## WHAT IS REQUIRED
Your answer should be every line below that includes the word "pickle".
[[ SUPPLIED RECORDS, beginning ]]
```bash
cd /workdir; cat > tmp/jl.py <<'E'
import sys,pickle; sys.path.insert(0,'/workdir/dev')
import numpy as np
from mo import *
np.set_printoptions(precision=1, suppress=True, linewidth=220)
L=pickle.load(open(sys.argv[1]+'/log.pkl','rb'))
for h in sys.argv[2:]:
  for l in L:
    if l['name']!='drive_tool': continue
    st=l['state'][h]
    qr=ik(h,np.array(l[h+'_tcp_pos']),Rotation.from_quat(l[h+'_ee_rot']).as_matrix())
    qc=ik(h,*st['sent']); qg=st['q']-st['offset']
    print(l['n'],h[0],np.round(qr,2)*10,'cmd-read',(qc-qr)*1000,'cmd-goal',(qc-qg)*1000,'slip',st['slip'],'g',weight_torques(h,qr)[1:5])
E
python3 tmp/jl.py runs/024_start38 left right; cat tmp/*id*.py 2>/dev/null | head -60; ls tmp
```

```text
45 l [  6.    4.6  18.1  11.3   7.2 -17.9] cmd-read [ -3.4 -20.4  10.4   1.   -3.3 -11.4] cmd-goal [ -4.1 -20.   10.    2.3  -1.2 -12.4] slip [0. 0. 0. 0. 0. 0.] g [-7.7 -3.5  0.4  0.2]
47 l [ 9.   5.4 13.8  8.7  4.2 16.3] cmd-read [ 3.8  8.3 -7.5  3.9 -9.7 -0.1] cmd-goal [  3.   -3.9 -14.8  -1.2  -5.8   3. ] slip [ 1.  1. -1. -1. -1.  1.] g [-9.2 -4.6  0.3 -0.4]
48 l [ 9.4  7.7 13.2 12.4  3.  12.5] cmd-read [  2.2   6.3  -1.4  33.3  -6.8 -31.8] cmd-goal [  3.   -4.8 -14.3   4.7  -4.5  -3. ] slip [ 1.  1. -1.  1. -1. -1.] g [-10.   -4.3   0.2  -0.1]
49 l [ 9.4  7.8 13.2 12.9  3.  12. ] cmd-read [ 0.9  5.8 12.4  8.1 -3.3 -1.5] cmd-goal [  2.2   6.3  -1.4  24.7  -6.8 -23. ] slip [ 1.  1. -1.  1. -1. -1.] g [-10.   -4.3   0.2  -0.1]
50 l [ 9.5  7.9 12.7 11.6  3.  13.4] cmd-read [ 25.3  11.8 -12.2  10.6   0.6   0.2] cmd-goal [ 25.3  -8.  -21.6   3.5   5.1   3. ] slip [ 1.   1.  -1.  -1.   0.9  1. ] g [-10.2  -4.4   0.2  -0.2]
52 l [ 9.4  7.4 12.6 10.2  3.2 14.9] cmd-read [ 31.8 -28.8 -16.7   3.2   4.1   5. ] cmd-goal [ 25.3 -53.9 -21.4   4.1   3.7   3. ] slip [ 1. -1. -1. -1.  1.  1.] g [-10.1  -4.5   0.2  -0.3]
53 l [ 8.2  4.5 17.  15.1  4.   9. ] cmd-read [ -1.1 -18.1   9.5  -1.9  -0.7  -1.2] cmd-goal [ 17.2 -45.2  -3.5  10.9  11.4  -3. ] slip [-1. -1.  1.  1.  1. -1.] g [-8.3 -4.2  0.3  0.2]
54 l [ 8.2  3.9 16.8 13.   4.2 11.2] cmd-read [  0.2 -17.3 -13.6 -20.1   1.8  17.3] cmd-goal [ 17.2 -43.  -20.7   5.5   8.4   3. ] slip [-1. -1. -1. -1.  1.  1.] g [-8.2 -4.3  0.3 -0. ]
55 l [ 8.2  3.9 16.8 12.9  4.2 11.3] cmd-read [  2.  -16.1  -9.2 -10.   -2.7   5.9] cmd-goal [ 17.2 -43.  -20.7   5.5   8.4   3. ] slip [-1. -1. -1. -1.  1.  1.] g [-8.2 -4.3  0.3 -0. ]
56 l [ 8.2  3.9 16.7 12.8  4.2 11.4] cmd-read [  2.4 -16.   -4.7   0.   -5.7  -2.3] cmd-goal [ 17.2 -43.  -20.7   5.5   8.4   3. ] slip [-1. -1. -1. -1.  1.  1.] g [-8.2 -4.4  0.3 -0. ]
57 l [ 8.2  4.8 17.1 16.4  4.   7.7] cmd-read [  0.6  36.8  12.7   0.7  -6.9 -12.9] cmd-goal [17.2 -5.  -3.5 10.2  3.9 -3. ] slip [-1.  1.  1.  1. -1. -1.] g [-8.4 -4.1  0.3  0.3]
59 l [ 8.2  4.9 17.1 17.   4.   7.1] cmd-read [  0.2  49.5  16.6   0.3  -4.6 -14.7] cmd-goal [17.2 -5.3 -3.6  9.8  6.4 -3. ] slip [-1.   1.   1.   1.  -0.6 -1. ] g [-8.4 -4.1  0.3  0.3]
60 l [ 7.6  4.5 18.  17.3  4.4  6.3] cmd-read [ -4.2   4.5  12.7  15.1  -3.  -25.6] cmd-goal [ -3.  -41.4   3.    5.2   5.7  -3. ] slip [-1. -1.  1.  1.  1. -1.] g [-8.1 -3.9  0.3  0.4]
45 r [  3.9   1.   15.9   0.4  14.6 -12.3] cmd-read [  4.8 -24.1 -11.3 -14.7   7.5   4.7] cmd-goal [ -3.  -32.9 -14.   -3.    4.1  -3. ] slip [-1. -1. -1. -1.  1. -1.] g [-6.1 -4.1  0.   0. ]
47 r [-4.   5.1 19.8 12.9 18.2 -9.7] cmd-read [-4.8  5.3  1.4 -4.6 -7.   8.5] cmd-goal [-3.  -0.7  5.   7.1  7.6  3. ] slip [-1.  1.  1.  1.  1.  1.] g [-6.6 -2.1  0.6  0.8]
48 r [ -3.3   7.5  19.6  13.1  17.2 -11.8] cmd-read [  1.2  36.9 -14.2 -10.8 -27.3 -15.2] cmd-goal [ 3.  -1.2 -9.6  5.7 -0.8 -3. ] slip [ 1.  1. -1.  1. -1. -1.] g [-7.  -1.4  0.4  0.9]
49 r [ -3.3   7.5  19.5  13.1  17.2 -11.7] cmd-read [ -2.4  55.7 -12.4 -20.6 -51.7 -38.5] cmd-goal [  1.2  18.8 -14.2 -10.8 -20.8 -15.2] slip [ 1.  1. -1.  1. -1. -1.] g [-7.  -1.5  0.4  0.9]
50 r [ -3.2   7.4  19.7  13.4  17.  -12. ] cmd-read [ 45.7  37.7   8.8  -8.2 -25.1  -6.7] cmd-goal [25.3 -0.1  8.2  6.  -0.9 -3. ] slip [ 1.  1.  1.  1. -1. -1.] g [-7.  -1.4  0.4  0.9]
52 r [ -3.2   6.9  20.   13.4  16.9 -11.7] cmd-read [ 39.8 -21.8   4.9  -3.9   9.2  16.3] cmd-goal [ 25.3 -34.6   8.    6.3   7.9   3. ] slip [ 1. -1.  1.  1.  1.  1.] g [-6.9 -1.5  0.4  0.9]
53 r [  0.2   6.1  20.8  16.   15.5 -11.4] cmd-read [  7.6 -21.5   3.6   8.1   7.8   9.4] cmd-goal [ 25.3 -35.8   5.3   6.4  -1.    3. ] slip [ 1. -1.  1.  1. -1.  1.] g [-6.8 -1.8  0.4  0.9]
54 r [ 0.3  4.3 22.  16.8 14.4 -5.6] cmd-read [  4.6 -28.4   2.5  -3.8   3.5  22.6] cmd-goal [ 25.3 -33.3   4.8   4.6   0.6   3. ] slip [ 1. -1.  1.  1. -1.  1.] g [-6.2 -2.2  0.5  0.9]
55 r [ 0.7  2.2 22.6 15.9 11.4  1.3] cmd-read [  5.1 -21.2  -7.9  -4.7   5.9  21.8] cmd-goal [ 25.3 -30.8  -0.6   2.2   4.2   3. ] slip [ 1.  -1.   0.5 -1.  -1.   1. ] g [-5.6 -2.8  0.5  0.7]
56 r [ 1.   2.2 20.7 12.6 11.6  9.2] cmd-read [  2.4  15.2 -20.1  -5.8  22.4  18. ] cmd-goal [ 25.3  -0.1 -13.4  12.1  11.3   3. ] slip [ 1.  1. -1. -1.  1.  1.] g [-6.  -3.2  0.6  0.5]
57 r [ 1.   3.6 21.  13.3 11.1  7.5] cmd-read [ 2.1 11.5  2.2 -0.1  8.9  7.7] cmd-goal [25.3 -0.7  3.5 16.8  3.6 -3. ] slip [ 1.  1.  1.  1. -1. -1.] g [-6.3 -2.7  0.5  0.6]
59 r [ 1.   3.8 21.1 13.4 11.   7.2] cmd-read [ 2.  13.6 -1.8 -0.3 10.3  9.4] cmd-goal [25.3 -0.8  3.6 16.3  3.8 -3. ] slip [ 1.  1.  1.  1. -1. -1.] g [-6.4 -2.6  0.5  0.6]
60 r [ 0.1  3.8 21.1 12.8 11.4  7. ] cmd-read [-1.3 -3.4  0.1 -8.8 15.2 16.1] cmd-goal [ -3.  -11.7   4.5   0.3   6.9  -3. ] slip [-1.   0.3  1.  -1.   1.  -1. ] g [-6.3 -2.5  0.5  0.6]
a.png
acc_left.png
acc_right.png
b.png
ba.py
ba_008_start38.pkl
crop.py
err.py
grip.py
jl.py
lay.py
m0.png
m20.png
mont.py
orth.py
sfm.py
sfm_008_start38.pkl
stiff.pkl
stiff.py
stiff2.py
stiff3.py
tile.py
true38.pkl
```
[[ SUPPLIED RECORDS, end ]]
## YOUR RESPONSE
import sys,pickle; sys.path.insert(0,'/workdir/dev')
L=pickle.load(open(sys.argv[1]+'/log.pkl','rb'))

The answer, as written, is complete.